半刻钟后施完针,老大夫让药童取来一碗米油。

宋明恩忙接过来,小心仔细喂给顾意宁喝。

温灿将老大夫拉到远去,“我家婶婶没事吧?”

老大夫叹声,“老夫尽力了,你家婶婶有陈年旧疾,又加之风寒没好彻底,心气郁结又气血不足,她方才身子又受了重创,各腹脏有损伤,大伤元气,老夫虽及时施针稳住了,但能活多久就不得而知了。”

闻言,温灿面露担忧。

大哥还没跟婶婶相认啊!

“这么严重吗?”

老大夫道:“你也别着急,京城很大,你们可以再找找其他大夫。”

温灿没再说什么,给了诊金,将顾意宁的情况仔细同宋明恩说了一遍。

“大哥别担心,婶婶肯定会恢复如初,等拔完针,我们赶紧回姜府让瑜姐儿与鹿老一起给婶婶瞧瞧。”

“好。
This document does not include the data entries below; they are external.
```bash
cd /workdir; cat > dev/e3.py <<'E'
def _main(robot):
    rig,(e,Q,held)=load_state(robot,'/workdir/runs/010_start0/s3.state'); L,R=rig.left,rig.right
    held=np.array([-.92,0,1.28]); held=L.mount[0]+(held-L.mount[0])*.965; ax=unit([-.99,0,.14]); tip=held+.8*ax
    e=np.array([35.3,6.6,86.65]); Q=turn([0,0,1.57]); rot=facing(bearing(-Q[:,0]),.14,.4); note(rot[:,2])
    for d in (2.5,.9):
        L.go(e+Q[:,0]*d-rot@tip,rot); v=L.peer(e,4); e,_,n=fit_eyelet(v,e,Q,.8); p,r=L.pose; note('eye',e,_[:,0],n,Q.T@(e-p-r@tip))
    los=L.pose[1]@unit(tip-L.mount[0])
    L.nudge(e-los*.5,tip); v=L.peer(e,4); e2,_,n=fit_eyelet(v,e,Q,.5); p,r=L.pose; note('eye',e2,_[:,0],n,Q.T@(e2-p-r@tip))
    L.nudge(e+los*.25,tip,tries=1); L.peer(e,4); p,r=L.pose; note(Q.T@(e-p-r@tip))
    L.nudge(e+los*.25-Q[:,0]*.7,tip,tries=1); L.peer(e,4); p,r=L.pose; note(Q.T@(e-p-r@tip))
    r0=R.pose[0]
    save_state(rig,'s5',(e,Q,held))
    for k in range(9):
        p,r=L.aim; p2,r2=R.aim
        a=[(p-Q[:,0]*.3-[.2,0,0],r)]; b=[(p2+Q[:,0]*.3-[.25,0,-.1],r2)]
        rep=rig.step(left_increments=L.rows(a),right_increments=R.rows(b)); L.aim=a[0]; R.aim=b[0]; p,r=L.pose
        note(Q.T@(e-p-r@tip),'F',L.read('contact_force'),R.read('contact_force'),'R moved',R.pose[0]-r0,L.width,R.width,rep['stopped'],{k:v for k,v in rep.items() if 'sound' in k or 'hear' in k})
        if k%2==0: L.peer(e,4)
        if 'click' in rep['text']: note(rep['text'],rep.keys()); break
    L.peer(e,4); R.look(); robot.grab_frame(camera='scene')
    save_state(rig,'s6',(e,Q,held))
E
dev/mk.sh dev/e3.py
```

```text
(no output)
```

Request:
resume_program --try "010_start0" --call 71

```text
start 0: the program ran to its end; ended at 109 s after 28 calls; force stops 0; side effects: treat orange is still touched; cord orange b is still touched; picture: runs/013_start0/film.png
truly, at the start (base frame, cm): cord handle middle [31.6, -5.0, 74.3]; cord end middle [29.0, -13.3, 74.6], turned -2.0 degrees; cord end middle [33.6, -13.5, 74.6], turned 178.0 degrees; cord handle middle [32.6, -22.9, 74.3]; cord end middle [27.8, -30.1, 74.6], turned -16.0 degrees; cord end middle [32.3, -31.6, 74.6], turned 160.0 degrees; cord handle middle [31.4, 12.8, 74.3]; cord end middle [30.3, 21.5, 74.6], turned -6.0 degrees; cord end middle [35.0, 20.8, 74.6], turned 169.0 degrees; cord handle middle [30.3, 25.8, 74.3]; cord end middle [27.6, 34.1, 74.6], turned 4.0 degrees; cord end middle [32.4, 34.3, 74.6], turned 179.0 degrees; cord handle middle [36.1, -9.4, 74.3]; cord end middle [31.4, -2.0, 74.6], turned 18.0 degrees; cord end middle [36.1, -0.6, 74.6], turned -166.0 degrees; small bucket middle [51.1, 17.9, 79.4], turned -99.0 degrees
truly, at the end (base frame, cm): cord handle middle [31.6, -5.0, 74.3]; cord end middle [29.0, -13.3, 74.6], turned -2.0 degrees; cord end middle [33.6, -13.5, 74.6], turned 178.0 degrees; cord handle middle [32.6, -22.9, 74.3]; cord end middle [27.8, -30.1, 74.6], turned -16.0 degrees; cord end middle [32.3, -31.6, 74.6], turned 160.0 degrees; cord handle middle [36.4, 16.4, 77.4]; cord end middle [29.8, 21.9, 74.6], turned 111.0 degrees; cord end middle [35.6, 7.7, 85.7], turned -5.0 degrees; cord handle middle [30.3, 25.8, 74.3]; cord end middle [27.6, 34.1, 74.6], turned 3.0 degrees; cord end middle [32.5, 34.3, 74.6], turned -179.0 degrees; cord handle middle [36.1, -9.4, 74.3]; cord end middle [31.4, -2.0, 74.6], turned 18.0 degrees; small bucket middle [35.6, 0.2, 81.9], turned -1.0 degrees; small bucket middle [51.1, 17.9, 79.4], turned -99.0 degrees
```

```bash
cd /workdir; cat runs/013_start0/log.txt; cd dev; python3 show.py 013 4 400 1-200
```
”

宋明恩继续喂米油,待米油都喂完了,顾意宁胸膛起伏依旧不明显。

宋明恩见她这般心情难受得紧。

他真的后悔了!

当初应该听瑜姐儿的话,早点拿玉牌去相认,也不至于娘亲遭这么大罪!

老大夫拔了完针,顾意宁的胸膛才有了明显起伏。

宋明恩才放心抱着她上了马车朝姜府赶去。

萧言诩睡饱醒了过来,还未睁开眼就唤,“宁宁。”

“王爷。”

怎么是个男的?

萧言诩倏地睁开眼,对上常怀那张老脸。